Maar in werkelijkheid brokkelen principes net zo af als andere leeftijdsverschijnselen. Boontjes eet ik nog altijd het liefst vers, peultjes en zo gaan er ook goed in. Maar reuzestukken pompoen, prei die dreigt door te schieten en andere groenten waar je je zat in gegeten hebt... toch maar de diepvries in.

Fruit had ik zoals gezegd niet. Maar met een grote moestuin zijn aardbeien toch wel praktisch - voor de vruchtwisseling en zo. Frambozen stonden er al, een zomer- én een herfstras, evenals ordinaire rode bessen die ik het eerste jaar genegeerd heb maar die later Jostabessen bleken te zijn! En ook vanuit het ouderlijk huis kwamen smeekbeden om het vele fruit te komen plukken.

Op de zenstages die ik regelmatig bijwoon daagt ieder jaar een Fransman op, Gilles, met een hele collectie confituren. Die laat hij proeven bij het ontbijt en verkoopt ze dan: allerlei speciale en gekruide combinaties, waar ik een gretige afnemer van was. Maar zelf confituur maken, poeh! Dan moet je tonnen suiker aanslepen en van die vieze toevoegsels gebruiken voor het dikken en bewaren, zo vond ik in mijn jongere (en fanatiekere) periodes.
Maar intussen koopt een mens wel confituur, zo nu en dan. Het is zoals met cake: als ik zo'n 4/4 recept bekijk slaat de schrik mij om het hart! Suiker, boter, eieren... al wat ongezond is, en dikmakend bovendien. Wat niet belet dat ik wel met smaak een stuk cake zal verorberen, als ik de kans krijg. Zo is de mens...

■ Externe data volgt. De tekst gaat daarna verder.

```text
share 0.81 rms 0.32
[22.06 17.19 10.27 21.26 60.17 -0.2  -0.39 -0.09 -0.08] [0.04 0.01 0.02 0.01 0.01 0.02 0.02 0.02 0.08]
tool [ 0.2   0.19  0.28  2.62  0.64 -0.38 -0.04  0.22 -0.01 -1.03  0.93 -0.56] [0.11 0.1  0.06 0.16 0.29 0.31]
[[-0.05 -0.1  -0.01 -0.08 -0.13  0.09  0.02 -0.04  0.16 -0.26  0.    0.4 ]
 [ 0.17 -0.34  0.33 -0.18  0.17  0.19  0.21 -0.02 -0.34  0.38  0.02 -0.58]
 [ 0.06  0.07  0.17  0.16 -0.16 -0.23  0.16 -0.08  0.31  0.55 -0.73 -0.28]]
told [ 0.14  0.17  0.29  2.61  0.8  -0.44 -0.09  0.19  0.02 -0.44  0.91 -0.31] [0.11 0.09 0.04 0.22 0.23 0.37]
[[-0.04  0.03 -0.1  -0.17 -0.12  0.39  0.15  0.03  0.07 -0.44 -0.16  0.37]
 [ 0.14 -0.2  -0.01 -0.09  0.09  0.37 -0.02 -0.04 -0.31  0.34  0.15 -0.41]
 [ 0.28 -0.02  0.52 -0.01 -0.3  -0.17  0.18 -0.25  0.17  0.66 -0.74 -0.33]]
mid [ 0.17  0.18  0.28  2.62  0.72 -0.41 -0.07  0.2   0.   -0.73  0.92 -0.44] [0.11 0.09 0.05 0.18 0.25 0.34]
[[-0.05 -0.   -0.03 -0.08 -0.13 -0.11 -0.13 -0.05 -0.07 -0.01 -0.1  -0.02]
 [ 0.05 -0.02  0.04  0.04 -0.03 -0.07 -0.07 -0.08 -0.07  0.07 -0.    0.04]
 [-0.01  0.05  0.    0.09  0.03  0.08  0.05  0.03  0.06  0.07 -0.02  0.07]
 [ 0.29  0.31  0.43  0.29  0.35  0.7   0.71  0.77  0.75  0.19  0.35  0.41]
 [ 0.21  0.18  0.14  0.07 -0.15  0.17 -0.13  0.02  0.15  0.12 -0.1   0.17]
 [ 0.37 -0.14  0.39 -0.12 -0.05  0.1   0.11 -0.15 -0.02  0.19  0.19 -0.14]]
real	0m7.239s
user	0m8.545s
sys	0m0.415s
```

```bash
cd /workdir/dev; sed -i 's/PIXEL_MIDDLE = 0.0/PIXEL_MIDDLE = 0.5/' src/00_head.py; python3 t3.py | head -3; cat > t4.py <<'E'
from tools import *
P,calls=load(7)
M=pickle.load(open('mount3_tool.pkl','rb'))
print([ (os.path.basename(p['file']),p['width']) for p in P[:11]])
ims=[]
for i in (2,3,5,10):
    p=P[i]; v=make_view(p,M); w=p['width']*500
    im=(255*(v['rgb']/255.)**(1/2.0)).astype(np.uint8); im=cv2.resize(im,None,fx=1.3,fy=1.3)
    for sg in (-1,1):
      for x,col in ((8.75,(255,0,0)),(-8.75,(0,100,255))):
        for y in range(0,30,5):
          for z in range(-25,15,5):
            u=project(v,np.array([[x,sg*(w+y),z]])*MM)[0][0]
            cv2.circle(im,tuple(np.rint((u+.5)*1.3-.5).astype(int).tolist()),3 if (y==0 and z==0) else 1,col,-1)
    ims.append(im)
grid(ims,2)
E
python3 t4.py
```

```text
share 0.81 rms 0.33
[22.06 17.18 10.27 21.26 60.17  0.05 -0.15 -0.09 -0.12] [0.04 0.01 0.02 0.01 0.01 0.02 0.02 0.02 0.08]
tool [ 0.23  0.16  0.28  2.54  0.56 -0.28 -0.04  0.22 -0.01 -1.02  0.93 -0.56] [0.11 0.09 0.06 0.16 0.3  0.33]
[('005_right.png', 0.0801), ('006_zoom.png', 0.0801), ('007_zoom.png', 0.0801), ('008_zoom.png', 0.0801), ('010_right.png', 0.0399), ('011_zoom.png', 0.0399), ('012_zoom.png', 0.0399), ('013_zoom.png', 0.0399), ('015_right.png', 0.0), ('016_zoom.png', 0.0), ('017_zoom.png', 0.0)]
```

Wie mij echt over de streep heeft getrokken, was Madam Confituur. Al die fijne en originele recepten, dat moet toch kunnen! En zij doet dat geheel complexloos... met 'confituursuiker'. Zou ik dan toch maar niet??...
Mijn supermarkt bleek intussen over een heel assortiment van dit artikel te beschikken: de klassieker, 1 kg suiker voor 1 kg fruit, maar ook: 500 g suiker voor 1 kg fruit en zelfs 500 g suiker voor 1,5 kg fruit! Perfect natuurlijk, als je niet van dat mierzoete spul op je boterham wilt.

Het is dus zoiets geworden:


Natuurlijk is er al een deel van opgegeten respectievelijk weggegeven, maar nog keuze genoeg:

De eerste waren aardbeien met kardemompeultjes en kafferlimoenblad (heb ik een paar planten van, door broer gezaaid met zaad uit Thailand).

Daarop volgden Jostabessen met perziken (die toen goedkoop waren). Jostabes, voor wie ze niet kent, is een Duitse uitvinding: een kruising tussen blauwe bes en kruisbes (stekelbes, zeg maar). Maar om het effect van pitjes en velletjes te verzachten doe ik er graag wat zacht fruit bij.

Dan kwamen de stekelbessen, met appels (om dezelfde reden), saffraan en kaneel.

Daarna frambozengelei.

Pruim en jostabes (die bleven maar komen) met groene anijs (uit de Turkse winkel).

Nog eens blauwe pruimen met een rest rabarber, munt en grappa (een geintje, smaakt niet erg door).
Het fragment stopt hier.